Research on the mechanisms by which LE8 reduces cancer risk remains unclear, but several potential pathways have been suggested. LE8, which encompasses essential lifestyle and health factors such as diet, physical activity, and tobacco use, is believed to modulate cancer risk through multiple biological processes. Firstly, improved dietary habits and increased physical activity can reduce inflammation and oxidative stress, both of which are known contributors to carcinogenesis37,38. Secondly, maintaining a healthy body weight through adherence to LE8 can lower the levels of circulating insulin and insulin-like growth factors, which have been implicated in the development of various cancers39,40. Additionally, smoking cessation, a critical component of LE8, reduces exposure to carcinogens and allows for the recovery of normal cellular processes, thereby decreasing cancer risk41,42. Lastly, controlling blood pressure, cholesterol, and glucose levels, as advocated by LE8, can mitigate the metabolic and hormonal imbalances that facilitate tumor growth43,44. Collectively, these factors illustrate the multifaceted approach through which LE8 may contribute to cancer prevention.

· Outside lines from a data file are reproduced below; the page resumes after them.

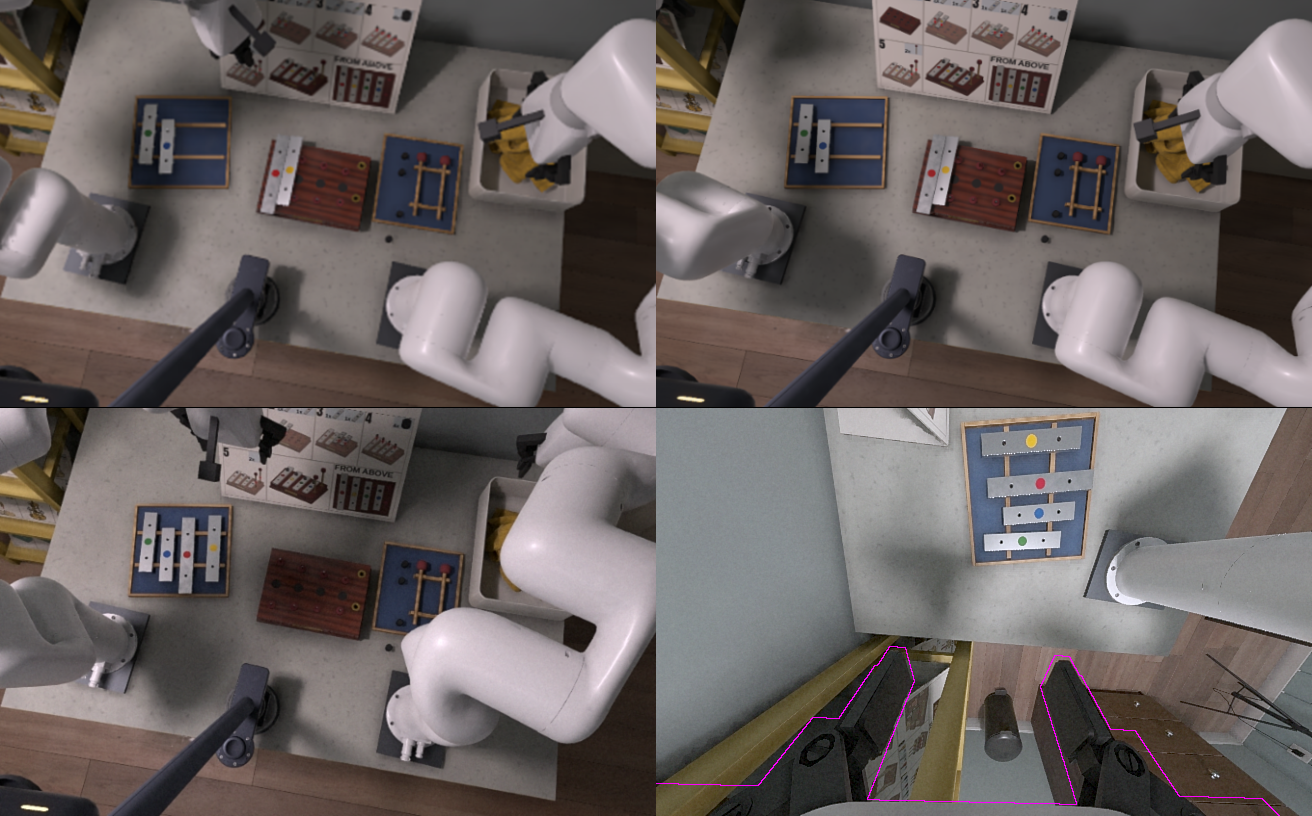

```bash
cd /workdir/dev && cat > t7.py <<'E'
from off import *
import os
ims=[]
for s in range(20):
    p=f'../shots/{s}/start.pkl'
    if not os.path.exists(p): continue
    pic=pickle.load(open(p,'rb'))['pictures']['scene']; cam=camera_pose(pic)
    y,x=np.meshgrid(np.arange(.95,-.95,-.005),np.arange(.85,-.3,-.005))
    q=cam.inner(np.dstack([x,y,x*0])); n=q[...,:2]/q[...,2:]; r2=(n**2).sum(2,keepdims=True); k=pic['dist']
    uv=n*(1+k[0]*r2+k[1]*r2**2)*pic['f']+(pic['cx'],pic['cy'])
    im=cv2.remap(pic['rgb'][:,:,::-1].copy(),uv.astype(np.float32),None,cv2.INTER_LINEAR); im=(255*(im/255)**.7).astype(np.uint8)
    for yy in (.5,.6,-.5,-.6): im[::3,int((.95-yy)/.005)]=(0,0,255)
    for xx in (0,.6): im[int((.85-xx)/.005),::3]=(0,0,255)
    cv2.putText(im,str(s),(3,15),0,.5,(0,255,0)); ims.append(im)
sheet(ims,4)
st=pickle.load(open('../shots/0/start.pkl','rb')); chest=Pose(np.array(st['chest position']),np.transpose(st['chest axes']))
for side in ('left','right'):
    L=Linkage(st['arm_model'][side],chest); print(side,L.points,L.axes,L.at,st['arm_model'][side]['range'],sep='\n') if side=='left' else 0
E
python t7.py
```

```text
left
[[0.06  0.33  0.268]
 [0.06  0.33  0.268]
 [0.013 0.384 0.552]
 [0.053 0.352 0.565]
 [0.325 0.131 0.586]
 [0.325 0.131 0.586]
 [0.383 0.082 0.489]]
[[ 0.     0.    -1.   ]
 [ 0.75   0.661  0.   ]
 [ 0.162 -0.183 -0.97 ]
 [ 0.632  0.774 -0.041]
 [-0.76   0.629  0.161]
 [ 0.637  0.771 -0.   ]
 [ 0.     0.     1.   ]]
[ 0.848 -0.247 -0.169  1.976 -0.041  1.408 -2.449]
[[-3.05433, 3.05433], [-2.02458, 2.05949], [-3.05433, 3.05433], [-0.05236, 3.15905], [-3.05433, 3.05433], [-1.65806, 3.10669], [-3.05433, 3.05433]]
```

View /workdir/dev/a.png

The primary strength of this study lies in its innovative examination of the relationship between LE8 score trajectories and cancer risk, effectively addressing potential confounders including lifestyle factors and histories of cancer-related diseases. The robustness of the findings is further enhanced by the study’s prospective design and large scale. However, several limitations need to be considered. First, the absence of comprehensive data on specific risk factors like hepatitis C virus for liver cancer and Helicobacter pylori for stomach cancer constrains our ability to adjust fully for all confounding variables. Second, the data, sourced solely from the Kailuan community, may not accurately represent the broader Chinese population, limiting the generalizability of the results. Third, due to incomplete dietary data, we relied on indirect measures such as salt intake and tea consumption, which may not fully capture all dietary factors related to the LE8 score2,45. Although the method used to calculate the diet score is unconventional, it was chosen due to insufficient dietary information, rather than using the DASH score. However, there is limited research on the correlation between this method and the DASH score. Future studies should incorporate more detailed dietary data to better assess dietary patterns in relation to LE8. Forth, the impact of LE8 on breast cancer risk may be limited by the exclusion of factors such as age at menarche, breastfeeding history, and parity, which were not considered in this study. These factors are known to influence breast cancer risk, and their omission restricts the ability to fully assess the relationship between LE8 and breast cancer. Future research should incorporate these variables to provide a more comprehensive understanding of how LE8 influences breast cancer risk. Additionally, one limitation of this study is the reliance on self-reported data for key lifestyle factors such as diet, smoking, and alcohol consumption. These factors are known to be subject to recall bias and social desirability bias, potentially leading to inaccuracies in the reported information. Lastly, the observed flat trajectory patterns over the four-year study period, suggesting minimal changes in LE8 scores, could be influenced by the relatively healthier profile of the cohort compared to the general population.

Conclusions

This study emphasizes that a consistent high-stable trajectory in LE8 scores can substantially lower the incidence of various types of cancer, such as lung, breast, colorectal, and liver cancer. The results advocate for the integration of LE8 into public health and clinical cancer prevention frameworks, highlighting the health benefits of long-term commitment to LE8-guided lifestyle changes. This reinforces the value of adopting LE8 as a foundational element in preventive healthcare strategies, aiming to achieve significant improvements in public health outcomes.